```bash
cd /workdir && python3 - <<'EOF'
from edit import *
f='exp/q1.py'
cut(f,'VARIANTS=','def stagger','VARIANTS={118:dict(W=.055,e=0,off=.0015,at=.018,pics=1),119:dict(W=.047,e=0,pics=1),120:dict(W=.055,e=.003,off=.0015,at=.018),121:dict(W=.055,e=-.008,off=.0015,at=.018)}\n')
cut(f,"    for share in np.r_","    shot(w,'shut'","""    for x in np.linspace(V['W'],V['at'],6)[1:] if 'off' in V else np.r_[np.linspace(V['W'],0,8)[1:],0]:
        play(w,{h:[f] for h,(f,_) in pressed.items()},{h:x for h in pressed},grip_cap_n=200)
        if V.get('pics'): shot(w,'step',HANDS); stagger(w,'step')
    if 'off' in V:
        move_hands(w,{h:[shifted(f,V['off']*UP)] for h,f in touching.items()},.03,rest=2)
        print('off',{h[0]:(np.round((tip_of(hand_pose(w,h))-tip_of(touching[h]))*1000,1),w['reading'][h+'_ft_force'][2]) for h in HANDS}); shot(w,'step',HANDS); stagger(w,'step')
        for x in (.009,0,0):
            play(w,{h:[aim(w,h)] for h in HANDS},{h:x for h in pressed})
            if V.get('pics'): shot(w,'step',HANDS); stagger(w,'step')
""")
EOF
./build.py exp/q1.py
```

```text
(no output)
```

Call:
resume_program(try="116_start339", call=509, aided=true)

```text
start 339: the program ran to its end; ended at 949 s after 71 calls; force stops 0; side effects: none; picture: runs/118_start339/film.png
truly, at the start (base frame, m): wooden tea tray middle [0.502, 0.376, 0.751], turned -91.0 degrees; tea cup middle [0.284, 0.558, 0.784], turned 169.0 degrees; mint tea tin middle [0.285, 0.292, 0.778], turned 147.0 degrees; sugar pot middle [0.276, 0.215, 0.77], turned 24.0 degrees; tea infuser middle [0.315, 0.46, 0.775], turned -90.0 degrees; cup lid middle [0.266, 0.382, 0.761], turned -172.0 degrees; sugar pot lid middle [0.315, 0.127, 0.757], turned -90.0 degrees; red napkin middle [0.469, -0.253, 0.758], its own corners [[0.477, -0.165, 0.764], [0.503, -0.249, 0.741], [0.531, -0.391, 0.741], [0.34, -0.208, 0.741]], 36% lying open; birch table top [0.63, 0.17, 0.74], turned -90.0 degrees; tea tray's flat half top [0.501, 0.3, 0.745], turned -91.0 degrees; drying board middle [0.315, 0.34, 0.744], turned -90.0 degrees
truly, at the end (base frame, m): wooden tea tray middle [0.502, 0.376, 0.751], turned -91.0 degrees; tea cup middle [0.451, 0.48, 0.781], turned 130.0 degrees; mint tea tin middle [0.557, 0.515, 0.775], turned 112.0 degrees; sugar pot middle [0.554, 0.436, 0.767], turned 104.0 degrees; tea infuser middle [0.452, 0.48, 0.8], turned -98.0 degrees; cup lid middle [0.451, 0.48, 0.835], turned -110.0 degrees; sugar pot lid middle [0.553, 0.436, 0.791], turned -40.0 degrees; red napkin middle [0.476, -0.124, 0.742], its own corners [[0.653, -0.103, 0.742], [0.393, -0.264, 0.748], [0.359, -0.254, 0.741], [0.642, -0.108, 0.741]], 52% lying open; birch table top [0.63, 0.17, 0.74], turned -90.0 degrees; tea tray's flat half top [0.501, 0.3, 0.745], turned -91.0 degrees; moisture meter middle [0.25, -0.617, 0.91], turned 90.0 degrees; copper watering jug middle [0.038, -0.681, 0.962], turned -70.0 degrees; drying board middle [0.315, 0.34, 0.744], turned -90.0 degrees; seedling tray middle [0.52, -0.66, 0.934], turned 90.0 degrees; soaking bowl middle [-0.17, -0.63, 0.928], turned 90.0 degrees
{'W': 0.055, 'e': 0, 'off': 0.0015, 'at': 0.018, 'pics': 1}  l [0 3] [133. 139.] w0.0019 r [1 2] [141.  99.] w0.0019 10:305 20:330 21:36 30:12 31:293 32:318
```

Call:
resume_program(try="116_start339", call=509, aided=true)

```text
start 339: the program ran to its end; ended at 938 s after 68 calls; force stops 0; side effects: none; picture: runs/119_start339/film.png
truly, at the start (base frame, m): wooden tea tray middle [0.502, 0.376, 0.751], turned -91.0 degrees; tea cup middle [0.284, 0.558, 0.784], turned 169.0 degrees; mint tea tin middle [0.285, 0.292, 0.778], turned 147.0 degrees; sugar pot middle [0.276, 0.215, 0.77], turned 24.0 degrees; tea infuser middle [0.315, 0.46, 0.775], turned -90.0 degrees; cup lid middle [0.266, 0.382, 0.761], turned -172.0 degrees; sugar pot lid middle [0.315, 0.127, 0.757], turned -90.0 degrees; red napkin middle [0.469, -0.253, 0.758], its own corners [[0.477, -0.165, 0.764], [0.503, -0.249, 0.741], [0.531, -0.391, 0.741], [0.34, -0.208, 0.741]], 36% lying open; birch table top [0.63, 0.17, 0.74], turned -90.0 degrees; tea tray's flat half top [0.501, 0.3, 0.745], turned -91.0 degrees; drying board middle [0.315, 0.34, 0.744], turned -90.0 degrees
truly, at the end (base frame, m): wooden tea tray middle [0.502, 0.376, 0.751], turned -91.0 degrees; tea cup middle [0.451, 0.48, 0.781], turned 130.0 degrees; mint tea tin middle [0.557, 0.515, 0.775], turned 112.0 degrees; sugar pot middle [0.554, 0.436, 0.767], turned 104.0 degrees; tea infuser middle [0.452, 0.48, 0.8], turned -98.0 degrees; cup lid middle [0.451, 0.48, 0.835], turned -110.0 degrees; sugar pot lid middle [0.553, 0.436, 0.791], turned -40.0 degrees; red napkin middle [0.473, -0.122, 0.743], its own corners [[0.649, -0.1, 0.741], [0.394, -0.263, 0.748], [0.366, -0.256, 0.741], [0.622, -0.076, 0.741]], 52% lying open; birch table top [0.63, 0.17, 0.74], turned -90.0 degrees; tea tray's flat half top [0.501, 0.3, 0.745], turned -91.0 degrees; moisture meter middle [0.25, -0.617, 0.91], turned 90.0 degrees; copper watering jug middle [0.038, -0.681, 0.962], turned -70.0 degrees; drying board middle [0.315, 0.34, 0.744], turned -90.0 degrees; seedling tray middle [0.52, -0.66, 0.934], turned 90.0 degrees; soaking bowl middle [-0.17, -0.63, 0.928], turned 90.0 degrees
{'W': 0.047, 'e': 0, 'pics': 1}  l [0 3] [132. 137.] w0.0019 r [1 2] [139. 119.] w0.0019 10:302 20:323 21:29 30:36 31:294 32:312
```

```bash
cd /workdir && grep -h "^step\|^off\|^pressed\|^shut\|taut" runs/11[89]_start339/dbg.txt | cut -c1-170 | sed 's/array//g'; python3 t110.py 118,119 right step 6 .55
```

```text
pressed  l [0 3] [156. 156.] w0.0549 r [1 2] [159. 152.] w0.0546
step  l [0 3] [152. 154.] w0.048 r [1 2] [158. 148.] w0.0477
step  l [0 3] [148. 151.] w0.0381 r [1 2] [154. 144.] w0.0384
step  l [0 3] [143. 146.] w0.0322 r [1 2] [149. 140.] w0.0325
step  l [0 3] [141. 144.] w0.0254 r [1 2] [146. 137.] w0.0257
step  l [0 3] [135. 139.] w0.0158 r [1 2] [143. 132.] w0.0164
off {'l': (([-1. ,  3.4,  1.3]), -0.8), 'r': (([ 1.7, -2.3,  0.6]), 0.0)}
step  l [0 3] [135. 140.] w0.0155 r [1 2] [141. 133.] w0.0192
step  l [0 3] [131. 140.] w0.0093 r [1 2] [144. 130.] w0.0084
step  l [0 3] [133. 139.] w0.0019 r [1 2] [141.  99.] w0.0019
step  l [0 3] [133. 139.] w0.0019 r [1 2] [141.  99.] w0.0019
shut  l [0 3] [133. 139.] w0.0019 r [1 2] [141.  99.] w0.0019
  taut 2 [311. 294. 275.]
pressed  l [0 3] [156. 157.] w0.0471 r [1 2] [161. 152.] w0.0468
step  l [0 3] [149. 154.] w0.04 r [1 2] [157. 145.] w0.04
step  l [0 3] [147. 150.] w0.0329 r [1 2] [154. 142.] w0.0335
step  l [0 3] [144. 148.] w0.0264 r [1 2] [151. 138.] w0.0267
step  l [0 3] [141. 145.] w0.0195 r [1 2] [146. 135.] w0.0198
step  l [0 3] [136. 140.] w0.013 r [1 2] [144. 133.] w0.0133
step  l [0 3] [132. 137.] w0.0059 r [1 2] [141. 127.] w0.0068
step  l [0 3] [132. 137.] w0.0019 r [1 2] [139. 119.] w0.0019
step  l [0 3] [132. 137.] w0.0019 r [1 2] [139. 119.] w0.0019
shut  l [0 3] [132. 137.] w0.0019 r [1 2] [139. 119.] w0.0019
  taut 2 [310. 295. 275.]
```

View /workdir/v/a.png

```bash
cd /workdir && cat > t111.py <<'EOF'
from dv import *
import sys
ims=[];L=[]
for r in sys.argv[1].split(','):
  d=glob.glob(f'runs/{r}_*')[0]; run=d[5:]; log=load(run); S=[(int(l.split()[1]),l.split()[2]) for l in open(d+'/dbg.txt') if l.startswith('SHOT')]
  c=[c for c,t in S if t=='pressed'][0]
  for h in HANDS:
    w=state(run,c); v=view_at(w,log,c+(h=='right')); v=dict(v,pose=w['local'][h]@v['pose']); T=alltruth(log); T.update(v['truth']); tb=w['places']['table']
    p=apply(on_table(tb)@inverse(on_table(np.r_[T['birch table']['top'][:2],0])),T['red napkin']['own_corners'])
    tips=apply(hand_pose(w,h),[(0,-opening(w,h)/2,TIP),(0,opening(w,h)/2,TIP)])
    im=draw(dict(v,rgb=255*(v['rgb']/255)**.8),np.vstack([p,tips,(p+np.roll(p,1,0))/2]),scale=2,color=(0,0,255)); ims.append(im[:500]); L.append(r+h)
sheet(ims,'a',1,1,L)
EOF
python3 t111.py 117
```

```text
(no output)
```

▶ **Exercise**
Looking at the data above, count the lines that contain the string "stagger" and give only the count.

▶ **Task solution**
4